Top 5 and Bottom 5 Retailers of Q4 2013

Many of the nation's largest retailers released financial results for the fourth quarter of 2013 over the past several weeks. Companies including Amazon, Abercrombie & Fitch, Build-A-Bear, JCPenney and Sears were among those reporting both great gains and great losses. Overall, snow, slow consumer electronics demand and a data breach were among the reasons why chain stores experienced some disappointment with the Q4 financial results.
 
While there was excitement for better-than-expected December retail sales, the data was mixed, according to CNBC. Most growth came from clothing (up 1.8% sequentially), internet sales (up 1.4%), food (up 0.5%), and healthcare (up 1.6%), which offset drops in electronics and furniture, and general merchandise (department stores).
 
The big question is how much are stores losing to online. Simply put, Internet sales are growing. The government said retail sales for all of 2013 were $5.087 trillion, up 4.2% from 2012. Non-store retailers (Internet sales) were at $450 billion, up 10.3%. Internet sales increased more than twice as fast as overall sales.
 
RIS News has gathered data on the net sales revenues for 35 retailers in a range of verticals and compared them with the figures for the same quarter in 2012, measuring the percentage change between them. Using this calculation, RIS has determined the top five and bottom five retailers in terms of percentage revenue change for Q4 2013:
 
Top 5 Retailers of Q4 (based on net sales for Q4 2013 compared to Q4 2012):
Office Depot/Max +32.8%
Amazon +20%
Deckers Outdoor +19.2%
O'Reilly Auto Parts +9%
Ralph Lauren +9%
Dick's Sporting Goods +7.9%

 
Amazon posts another strong quarter with double-digit growth of 20%, but it wasn't enough for the top spot. In Q4, Office Depot/Max blew the competition away with a 32.8% increase in net sales – an increase that is expected to continue into 2014.
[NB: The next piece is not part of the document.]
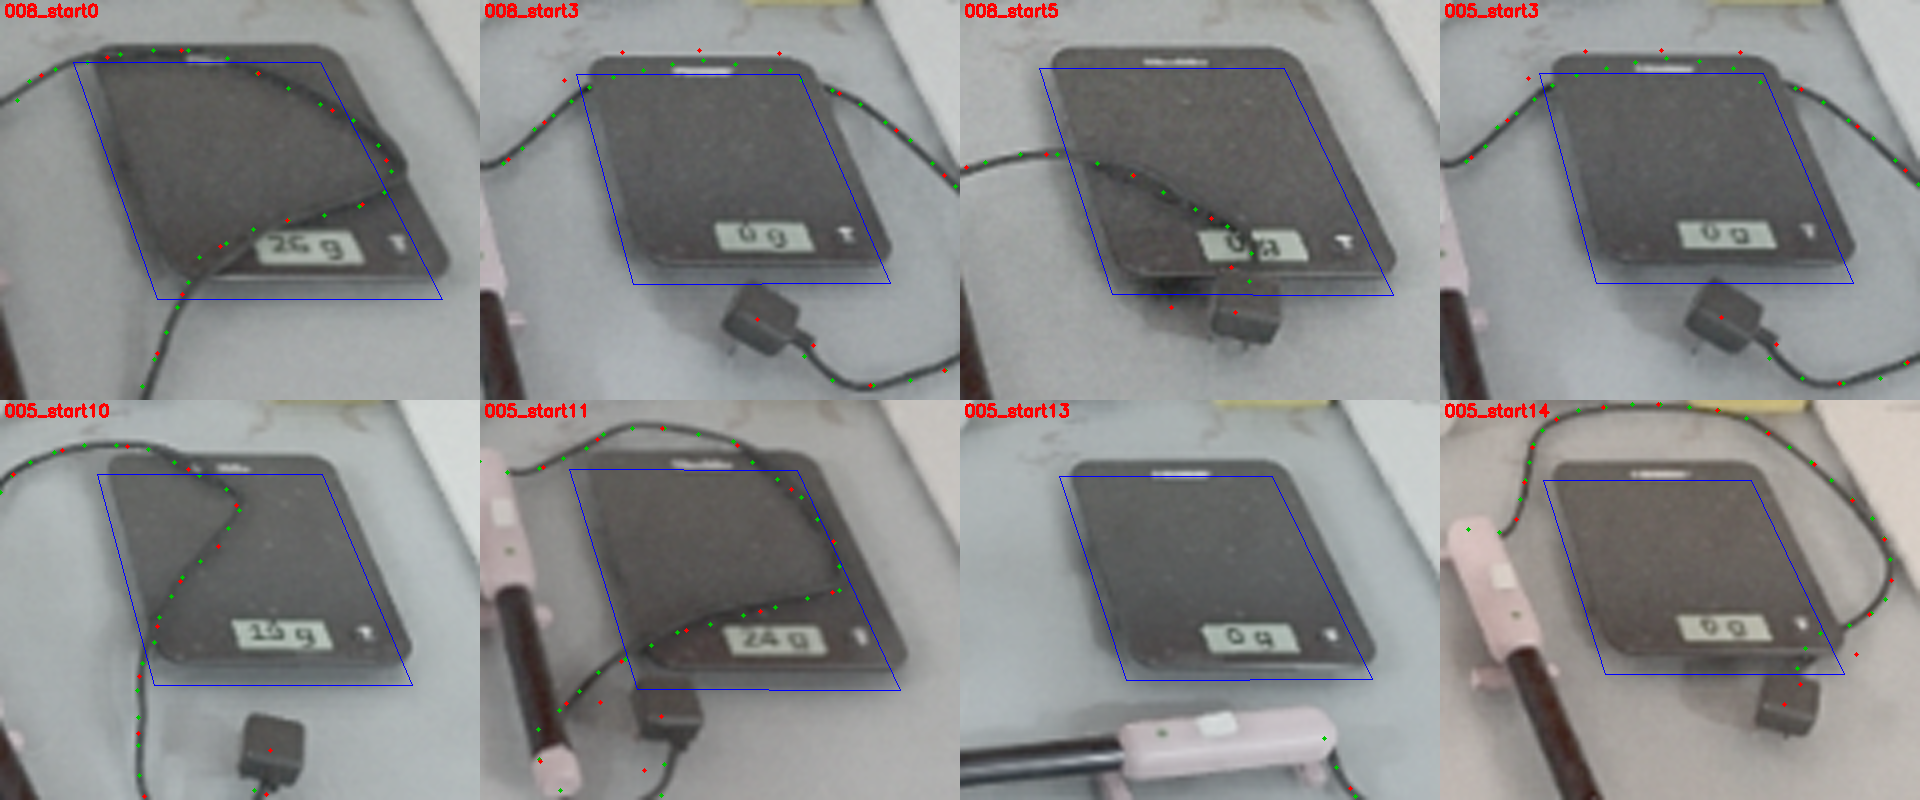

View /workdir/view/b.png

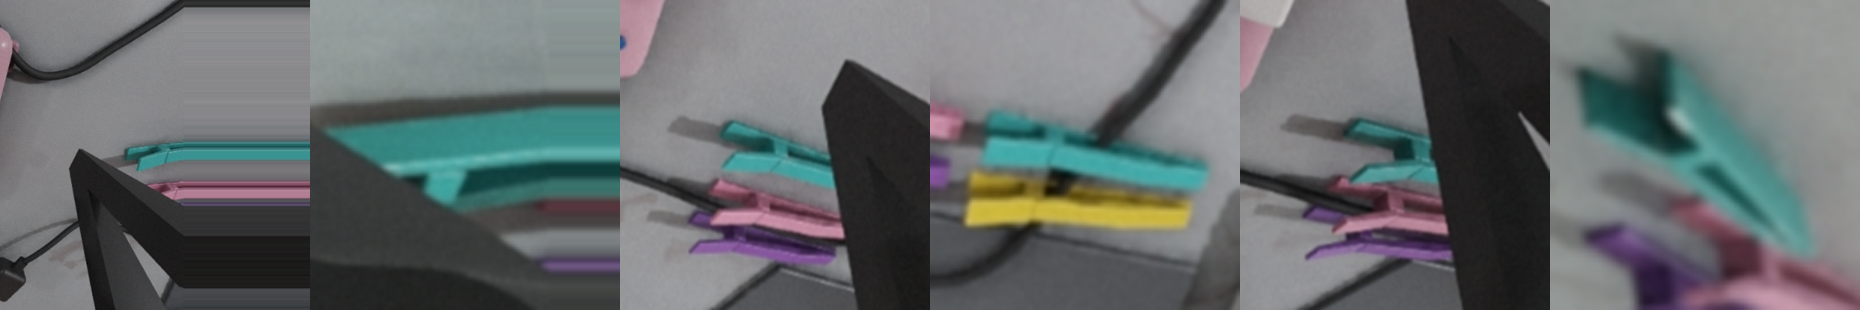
"As we look forward in 2014, our company is focused on a number of key priorities, which include creating a lean organization with clear roles and accountabilities, delivering our 2014 operating plan, generating targeted synergies and efficiencies, and defining our vision, mission, and long-term global growth strategy," noted Roland Smith, CEO of Office Depot. "Our management team will be focused on improving profitability and return on invested capital."
 
O'Reilly Auto Parts and Ralph Lauren both posted a 9% increase, with Dick's Sporting Goods following at 7.9%. Deckers Outdoor had its greatest quarter of the year with a 19.2% increase in net sales.
 
"Our strong fourth quarter performance capped off a year of solid strategic progress," commented Angel Martinez, president and CEO for Deckers Outdoor. "We believe that the concerted investments we are making in our brands, distribution platforms and infrastructure are leading to improved financial and operating results as we expand our direct-to-consumer footprint and elevate our Omni-Channel resources. The power of the UGG brand was on full display during the recent holiday season as consumers responded very positively to our most complete product line ever." 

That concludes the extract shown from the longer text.